Navigating the winery workplace with an invisible disability

Saturday, 24 December, 2022
SevenFiftyDaily, Amy Bess Cook
One writer with epilepsy shares what it’s like to work in a winery with an invisible disability and examines what the industry can do to create a more welcoming workplace.

On a sunny summer day in Napa, our wine production crew gathered poolside to kick off the harvest season with a proper party. Vibes were high, and I was eager to get acquainted with my new coworkers. Then everyone started shotgunning beer; everyone but me. 

Only a week before, I’d had a violent grand mal seizure. I still had a grisly gash on my arm from the incident, and lingered in a brain fog that obscured the world around me like a smokescreen. After 35 years of living with epilepsy, I knew that alcohol is a trigger for seizures. Skipping this rite of passage was a logical decision, but an awkward one. My abstinence seemed to mark me as different—even weak. 

In the production cellar, weakness can feel like a career ender. Harvest season requires long hours and arduous physical labor. In our male-dominated industry, “bro” culture prevails, and the typical cellar is fast-paced and competitive in a way that can be both highly invigorating and highly toxic. Workers who move slowly or out of sync may signal an unwillingness to shoulder their fair share of the workload. 

Unfortunately, this assumption fails to account for the rising number of people, like me and so many colleagues, who live and work with an invisible disability. 

What is an Invisible Disability?

Legally recognized by the Americans with Disabilities Act (ADA) and civil rights organizations worldwide, an invisible disability is  “a physical, mental, or neurological condition that is not visible from the outside, yet can limit or challenge a person’s movements, senses, or activities,” according to the Invisible Disabilities Association. They go on to state: “Unfortunately, the very fact that these symptoms are invisible can lead to misunderstandings, false perceptions, and judgments.”

In the United States alone, an estimated 25 percent of people live with a disability and an estimated 20 percent with an invisible disability. The number of workers with disabilities is alarmingly on the rise, partly due to ongoing effects of long COVID. Since the start of the pandemic in 2020, about 900,000 more American workers have reported a disability, according to recent research published by the Federal Reserve Bank of New York

Invisible disabilities range from visual and hearing impairments, to cognitive and learning differences, to others that defy clear categorization. Autism, multiple sclerosis, diabetes, blindness or low vision, and depression are just a few examples. Epilepsy, which caused my grand mal seizure, and which winery worker Joshua Pehle describes below, is also an invisible disability. 

Working in the winery with an invisible disability 

Over the course of my career, which spans several industries, I’ve never felt the burden of my invisible disability as heavily as in winery settings, where I worked for more than a decade.
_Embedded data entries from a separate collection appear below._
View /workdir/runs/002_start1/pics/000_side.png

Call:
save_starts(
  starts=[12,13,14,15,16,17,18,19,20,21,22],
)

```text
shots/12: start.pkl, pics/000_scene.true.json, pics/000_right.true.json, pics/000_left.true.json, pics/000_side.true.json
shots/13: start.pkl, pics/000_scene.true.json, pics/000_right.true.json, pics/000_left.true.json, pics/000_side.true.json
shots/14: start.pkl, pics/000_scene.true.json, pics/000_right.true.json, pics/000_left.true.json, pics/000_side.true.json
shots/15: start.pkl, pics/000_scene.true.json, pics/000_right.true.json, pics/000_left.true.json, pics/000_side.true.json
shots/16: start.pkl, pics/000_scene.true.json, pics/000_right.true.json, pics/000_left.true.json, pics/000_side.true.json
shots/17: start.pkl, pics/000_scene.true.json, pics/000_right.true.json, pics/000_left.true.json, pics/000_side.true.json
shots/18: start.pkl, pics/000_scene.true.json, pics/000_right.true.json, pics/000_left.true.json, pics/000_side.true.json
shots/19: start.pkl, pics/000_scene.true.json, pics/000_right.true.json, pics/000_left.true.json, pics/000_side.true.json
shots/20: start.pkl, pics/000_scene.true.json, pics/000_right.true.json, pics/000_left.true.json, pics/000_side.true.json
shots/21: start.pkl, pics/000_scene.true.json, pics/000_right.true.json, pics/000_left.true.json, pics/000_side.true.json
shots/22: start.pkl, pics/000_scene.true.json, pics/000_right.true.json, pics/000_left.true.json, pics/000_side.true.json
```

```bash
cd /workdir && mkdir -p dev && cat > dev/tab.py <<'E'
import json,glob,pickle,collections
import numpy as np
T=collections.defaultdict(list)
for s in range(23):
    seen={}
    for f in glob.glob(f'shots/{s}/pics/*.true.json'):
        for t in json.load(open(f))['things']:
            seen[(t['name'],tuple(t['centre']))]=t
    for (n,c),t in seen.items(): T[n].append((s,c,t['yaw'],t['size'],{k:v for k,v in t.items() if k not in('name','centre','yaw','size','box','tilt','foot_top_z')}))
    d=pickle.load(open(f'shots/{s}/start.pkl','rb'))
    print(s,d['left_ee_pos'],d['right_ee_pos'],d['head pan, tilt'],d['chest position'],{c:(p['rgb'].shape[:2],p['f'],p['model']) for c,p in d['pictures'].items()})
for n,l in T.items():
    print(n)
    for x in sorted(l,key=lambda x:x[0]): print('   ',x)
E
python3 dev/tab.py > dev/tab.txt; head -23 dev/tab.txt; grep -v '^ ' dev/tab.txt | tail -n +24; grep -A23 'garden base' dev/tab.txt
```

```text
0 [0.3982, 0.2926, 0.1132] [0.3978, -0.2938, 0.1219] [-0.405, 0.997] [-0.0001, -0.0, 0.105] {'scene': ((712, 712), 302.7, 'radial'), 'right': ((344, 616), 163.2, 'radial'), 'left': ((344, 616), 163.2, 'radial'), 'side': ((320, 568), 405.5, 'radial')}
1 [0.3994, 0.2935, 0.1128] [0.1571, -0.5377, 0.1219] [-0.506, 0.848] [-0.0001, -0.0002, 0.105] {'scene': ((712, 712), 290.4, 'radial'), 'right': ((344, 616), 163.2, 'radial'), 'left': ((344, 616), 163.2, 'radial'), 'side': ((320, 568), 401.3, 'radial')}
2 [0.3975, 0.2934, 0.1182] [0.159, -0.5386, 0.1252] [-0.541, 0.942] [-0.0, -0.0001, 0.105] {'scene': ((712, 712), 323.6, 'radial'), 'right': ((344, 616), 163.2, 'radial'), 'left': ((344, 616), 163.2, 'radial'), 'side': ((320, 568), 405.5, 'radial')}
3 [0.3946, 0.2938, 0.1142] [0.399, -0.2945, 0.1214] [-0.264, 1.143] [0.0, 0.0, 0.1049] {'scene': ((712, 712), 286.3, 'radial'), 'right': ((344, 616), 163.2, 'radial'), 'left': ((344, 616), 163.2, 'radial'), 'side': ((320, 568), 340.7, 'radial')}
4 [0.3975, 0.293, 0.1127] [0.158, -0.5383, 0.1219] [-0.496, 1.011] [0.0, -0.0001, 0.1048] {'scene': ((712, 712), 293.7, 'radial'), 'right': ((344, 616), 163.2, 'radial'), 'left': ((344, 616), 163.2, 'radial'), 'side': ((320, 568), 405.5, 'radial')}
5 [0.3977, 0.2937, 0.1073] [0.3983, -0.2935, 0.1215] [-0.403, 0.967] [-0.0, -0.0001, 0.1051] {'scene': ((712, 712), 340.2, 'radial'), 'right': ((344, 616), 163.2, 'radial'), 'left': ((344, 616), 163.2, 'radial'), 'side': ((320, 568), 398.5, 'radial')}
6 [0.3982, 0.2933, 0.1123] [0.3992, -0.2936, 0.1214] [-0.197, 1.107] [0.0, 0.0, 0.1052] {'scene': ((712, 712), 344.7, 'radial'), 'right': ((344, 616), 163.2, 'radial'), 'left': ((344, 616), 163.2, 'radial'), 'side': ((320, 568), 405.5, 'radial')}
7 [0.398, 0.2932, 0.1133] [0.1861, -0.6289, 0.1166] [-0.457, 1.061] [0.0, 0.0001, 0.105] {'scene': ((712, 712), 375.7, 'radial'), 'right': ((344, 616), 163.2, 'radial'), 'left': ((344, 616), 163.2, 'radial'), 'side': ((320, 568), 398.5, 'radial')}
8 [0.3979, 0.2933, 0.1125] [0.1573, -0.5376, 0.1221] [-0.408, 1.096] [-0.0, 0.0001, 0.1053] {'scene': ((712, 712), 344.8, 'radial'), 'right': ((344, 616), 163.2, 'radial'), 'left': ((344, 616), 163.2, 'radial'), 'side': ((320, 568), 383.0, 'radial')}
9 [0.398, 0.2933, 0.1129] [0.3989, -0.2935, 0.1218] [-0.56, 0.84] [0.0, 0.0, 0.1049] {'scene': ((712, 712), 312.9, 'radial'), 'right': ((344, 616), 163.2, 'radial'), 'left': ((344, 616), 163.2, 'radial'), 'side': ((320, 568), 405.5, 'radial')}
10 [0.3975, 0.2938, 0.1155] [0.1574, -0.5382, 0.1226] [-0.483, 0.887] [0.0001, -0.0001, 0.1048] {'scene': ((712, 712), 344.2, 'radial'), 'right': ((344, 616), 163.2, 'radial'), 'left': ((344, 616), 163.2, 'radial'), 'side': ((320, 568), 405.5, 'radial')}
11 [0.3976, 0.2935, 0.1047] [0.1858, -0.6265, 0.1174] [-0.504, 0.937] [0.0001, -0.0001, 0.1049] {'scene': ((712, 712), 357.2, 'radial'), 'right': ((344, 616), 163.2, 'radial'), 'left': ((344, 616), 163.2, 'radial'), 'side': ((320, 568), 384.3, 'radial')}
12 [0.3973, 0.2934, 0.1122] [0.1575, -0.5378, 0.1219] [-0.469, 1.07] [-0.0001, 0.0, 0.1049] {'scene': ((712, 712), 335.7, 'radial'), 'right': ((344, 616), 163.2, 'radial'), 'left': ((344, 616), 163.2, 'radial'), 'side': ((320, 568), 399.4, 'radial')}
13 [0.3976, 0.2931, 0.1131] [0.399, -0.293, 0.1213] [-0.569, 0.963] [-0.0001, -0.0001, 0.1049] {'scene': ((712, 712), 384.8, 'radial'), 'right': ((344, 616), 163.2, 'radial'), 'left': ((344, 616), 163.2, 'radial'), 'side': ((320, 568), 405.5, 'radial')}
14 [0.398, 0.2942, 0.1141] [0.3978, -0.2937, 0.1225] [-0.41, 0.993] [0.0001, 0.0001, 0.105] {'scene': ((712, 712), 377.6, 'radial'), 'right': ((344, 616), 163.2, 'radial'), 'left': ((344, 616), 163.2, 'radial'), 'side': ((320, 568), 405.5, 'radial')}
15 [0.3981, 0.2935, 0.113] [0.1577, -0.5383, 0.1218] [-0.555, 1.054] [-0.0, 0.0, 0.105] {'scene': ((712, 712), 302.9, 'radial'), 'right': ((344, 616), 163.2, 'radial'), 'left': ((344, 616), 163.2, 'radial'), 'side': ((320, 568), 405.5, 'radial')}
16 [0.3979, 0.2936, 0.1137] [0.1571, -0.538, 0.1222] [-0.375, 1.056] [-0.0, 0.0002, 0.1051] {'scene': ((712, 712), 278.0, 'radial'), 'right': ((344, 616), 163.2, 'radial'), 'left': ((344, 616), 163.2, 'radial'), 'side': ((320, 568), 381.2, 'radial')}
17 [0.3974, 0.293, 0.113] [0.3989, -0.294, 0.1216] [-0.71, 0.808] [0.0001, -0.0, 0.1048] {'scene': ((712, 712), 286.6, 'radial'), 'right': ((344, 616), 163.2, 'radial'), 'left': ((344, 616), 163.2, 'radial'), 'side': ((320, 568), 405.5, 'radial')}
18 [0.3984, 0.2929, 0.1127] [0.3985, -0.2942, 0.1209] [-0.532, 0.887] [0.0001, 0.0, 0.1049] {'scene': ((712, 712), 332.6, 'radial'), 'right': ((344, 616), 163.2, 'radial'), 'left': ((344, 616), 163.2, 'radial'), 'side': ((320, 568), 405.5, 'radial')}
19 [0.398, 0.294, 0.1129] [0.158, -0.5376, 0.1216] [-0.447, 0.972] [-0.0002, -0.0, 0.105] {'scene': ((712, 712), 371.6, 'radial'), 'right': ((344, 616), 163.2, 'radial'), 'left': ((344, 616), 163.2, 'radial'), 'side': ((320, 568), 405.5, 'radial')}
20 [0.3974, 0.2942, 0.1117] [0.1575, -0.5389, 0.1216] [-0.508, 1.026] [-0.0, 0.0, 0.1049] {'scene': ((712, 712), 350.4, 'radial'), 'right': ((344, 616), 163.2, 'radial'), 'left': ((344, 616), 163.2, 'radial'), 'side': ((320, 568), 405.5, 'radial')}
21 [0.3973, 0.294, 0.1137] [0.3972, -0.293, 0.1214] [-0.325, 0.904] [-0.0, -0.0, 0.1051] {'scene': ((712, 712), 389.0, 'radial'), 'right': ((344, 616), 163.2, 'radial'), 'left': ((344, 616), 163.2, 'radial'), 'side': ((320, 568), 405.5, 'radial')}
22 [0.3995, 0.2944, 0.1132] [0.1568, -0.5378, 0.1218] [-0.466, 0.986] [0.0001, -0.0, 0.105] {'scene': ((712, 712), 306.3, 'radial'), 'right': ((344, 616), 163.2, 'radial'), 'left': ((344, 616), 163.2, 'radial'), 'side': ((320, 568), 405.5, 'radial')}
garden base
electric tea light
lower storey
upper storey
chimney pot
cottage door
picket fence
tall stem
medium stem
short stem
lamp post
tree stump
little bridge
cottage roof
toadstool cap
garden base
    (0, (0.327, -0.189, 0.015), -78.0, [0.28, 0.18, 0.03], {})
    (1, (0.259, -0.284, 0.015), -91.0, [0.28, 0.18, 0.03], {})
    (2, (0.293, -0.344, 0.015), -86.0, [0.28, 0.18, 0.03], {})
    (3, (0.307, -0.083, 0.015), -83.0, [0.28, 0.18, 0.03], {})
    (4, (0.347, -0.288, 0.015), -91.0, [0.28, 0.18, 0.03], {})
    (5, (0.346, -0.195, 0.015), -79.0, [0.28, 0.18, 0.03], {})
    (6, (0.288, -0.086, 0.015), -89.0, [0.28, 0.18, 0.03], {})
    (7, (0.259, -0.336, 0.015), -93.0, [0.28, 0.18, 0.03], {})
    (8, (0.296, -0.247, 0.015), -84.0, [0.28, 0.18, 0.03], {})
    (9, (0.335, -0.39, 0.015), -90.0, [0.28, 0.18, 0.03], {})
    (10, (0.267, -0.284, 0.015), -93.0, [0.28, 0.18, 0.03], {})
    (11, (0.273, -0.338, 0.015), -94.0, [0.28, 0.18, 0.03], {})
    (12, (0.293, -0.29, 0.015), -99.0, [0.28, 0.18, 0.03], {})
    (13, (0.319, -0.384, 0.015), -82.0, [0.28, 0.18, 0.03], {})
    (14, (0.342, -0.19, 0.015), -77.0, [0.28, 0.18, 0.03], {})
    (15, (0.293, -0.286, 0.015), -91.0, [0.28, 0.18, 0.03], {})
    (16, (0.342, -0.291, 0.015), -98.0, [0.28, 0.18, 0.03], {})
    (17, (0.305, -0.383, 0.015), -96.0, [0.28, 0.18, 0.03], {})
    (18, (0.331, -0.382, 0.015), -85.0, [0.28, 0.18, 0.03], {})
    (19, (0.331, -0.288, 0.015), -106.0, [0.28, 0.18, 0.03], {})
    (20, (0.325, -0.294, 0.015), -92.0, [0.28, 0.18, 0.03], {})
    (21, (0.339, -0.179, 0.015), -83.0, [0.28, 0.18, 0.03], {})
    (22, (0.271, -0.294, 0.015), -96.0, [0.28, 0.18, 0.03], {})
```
As that harvest season ramped up, so did my anxiety. My grand mal seizures subsided, but I was still plagued by nagging psychomotor seizures that tended to strike during my morning cellar shifts. For safety purposes, I disclosed my epilepsy to my managers, and we agreed that I would not climb high ladders or drive the forklift. We also agreed that I would work a half-time shift, partly because my nervous system could not handle the standard 12- or 14-hour stints. Lack of sleep induces seizures as reliably as beer. 

Despite these accommodations, I felt myself slipping mentally and physically, forgetting things and botching enology data. I cannot stress enough that my managers were as kind and reasonable as any in my whole career. Yet they couldn’t protect me from my teammates, who knew I received special consideration, but didn’t understand why. As much as I wanted to explain my struggle, disclosing disability is complex. Their discouragement with me was plain, and I became demoralized. Weeks before the end of the season, I quit.

Even the most supportive manager cannot compensate for a broken winery workplace culture—one that moves at such an unapologetically lightning pace that it fails to consider the potential contributions of those who work differently. 

As ashamed as I felt about bailing, I was not alone. One in 10 working adults with disabilities reported experiencing some kind of workplace discrimination within five years of the passage of the ADA, according to recent research. Strikingly, a third of those respondents permanently exited the workforce. How many workers, then, has the wine industry lost to disability discrimination?